Welcome back to Closure Optional

This podcast is a continuation of Transactional Analysis part one, episode number 42. If you haven’t heard that one yet, please go back and listen to that first then come back to this one.

Before we get to the episode, quick update on this month’s challenge, Freshuary:

Rules are, locally sourced food, no corporations, no grocery stores, local produce / meat

Spending roughly $50 – 60 on fruit and veg

Paddock to Porch – $30 local delivery 3 x per week, non customisable

Home Fresh Organics – $60 local delivery 1 x per week, customisable and all groceries you would get from flannerys available. Bit more expensive but it’s also a bit bigger box with more stuff.

Farmers markets for extras

Spending roughly 60 per week on eggs, dairy and meat

Local butcher – making relationships

So I’m spending about $120 on food each week, for one person, mostly organic and if not, then local and straight from the farm.

Onto the subject of today’s podcast – Continuing on with Human Motivation as viewed from the psychological lens of “Transactional Analysis, or TA”. Again, if you haven’t heard episode 42, it’s best you go back to that one before this one so you know what I’m talking about.

I’ll recap a little here from where we left off:

TA focuses on analysing human social interactions by identifying certain “ego states” or “predictable patterns of being” within our personalities, in order to better understand and adjust our behaviour.

If you ever find yourself doing something fucking stupid when you’re hanging out with someone you think is hot, like rambling incessantly about nothing, or going bright red and laughing super loud for no reason, then you walk away and go, fuck what an idiot! I’m never doing that again. Then two weeks later, you hang out with a different person who makes you feel the same way and you do the exact same thing…. Then transactional analysis is for you. It’s for everyone, we’re all idiots.

That weird pattern of behaviours and feelings that you almost automatically fall into when you’re chatting with someone you’d like to sex with, is what’s called an Ego State.

An ego state is our way of being in the world, it dictates our feelings, emotions, behaviours at any given moment.

TA outlines 3 types that are within all our our personalities and depending on the situation, we switch between all three. They are: the Child the Parent and the Adult.

Every one of us has all three, and each state is consistent within each person. Meaning, that my Child ego state will always react to a given situation a particular way, and so will yours.
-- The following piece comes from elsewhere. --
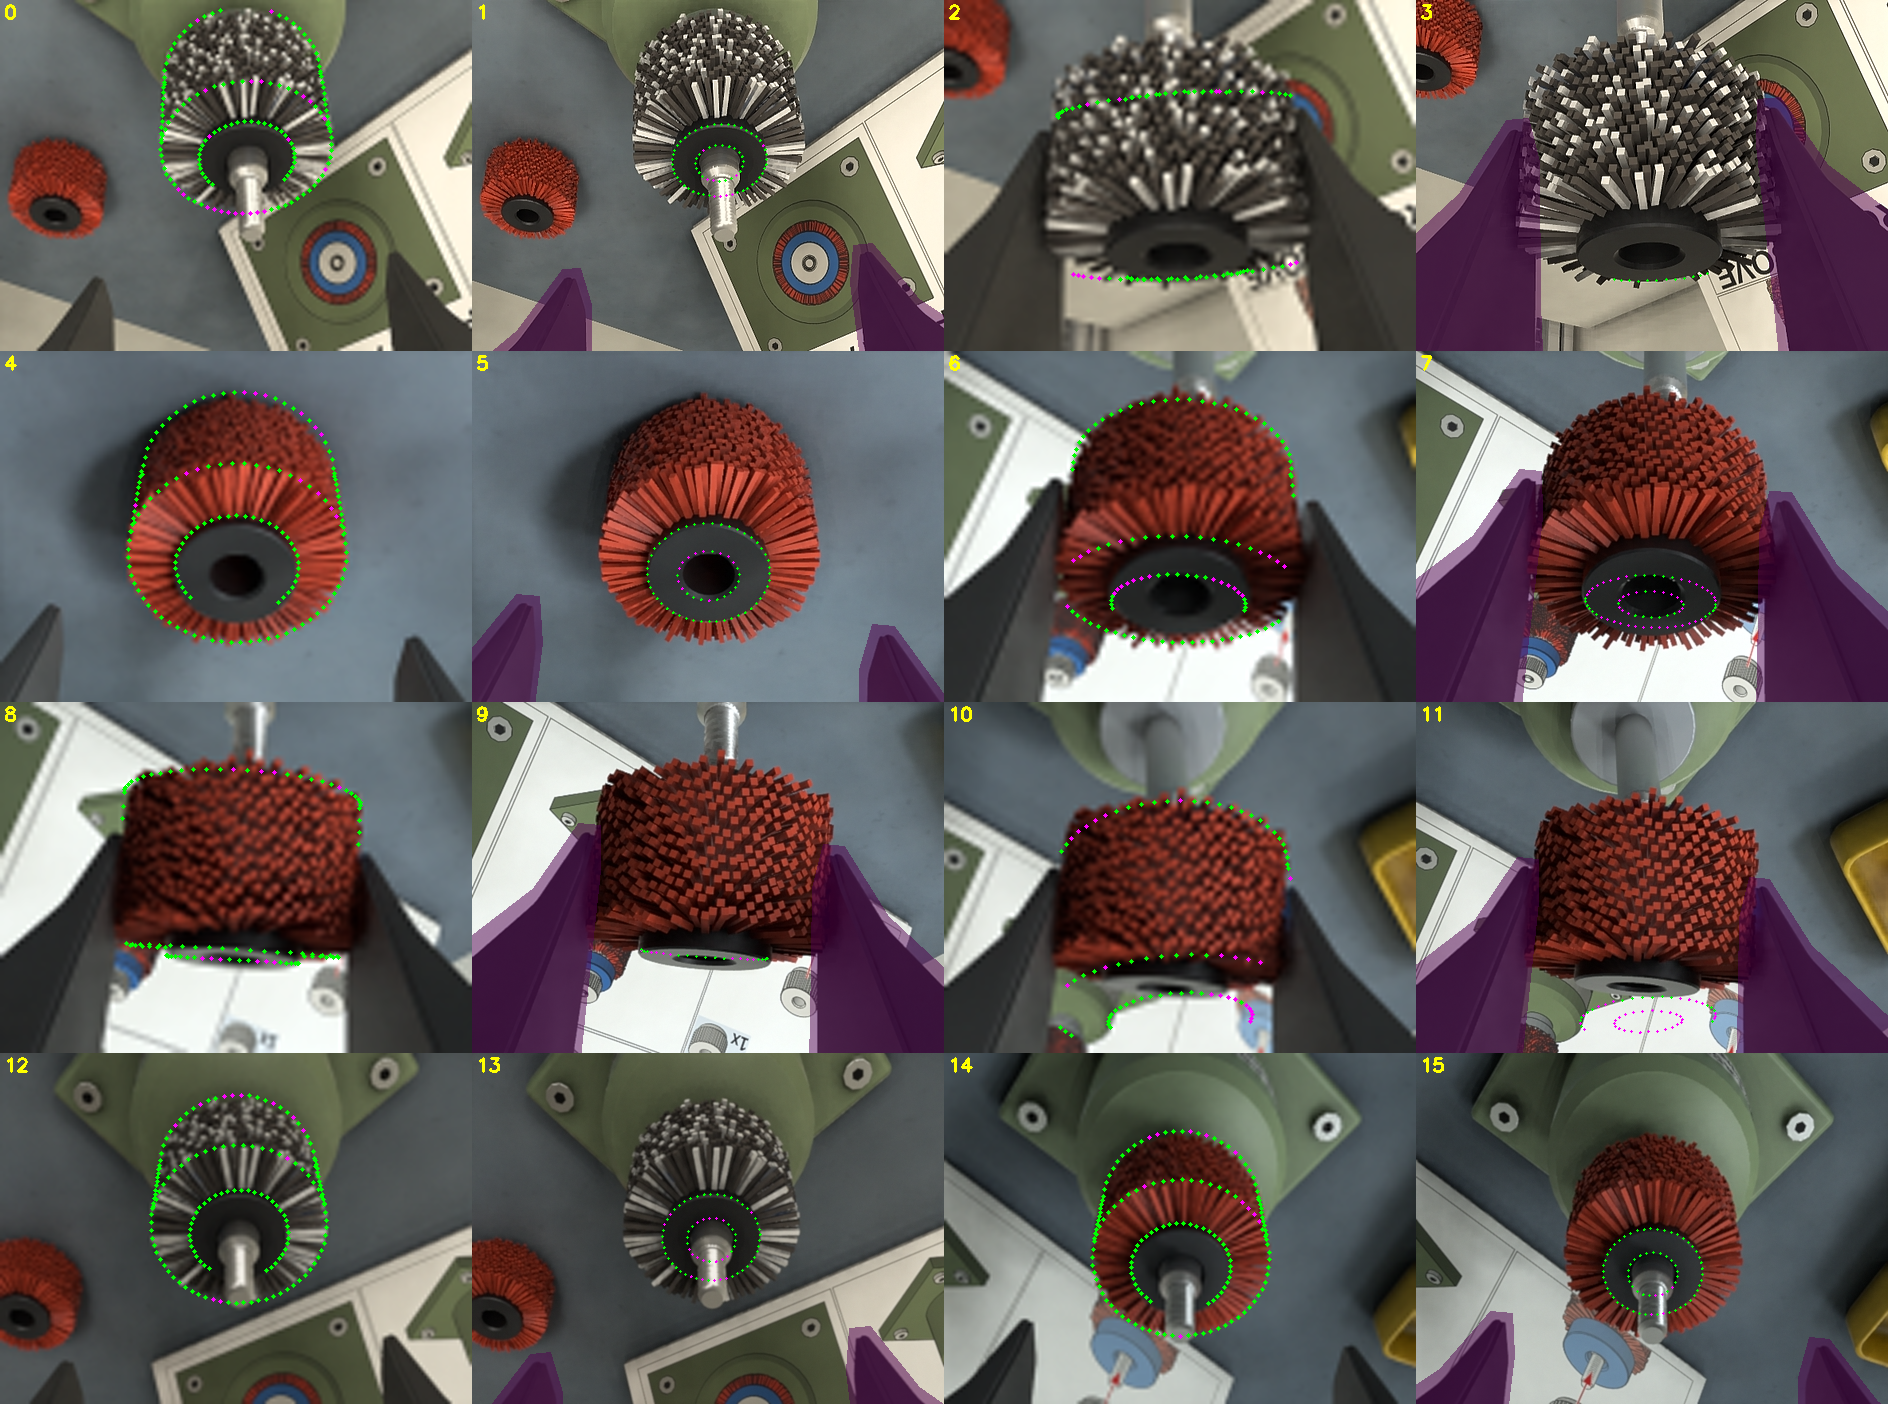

Though, your reaction will differ from mine, because we had different experiences as children, and that’s how we created this ego state. Our parents are the models for our own Parent Ego State, and the Adult ego state is the Objective, present moment, rational, logical state that deals with each situation individually.

The goal of TA is to act from this Ego State as much as possible. However, I won’t be talking about Ego states today, I’m continuing on the discussion of Human Motivation, through the concept of Strokes.

TA suggests that all our social interactions are motivated by one key thing – Recognition – and this comes in the form of what they call “Strokes.

A stroke, like petting a cat, is the base unit of recognition. In the same way an atom is the base unit of matter. Or a cent is the base unit in a dollar. A simple nod given to your neighbour as you pass him on the street, is a “Stroke”. If he nods or smiles back, you have been given one Stroke back.

This simple nod to your neighbour and nod back is what they call a Transaction.

By nodding at my neighbour and getting a smile back, I’ve just exchanged a little bit of recognition that he exists, and have, in turn, received validation of my own existence.

Strokes can be positive or negative – a pat on the back is a positive stroke, and someone spitting in your face is a negative stroke.

Interestingly, since the point of the stroke, and all human interaction, is RECOGNITION, even if someone does spit in your face, your psyche will actually respond better to that, than if someone ignores you completely. Evolutionarily, being unrecognisable means you’re an unknown, an outsider, which basically means imminent death.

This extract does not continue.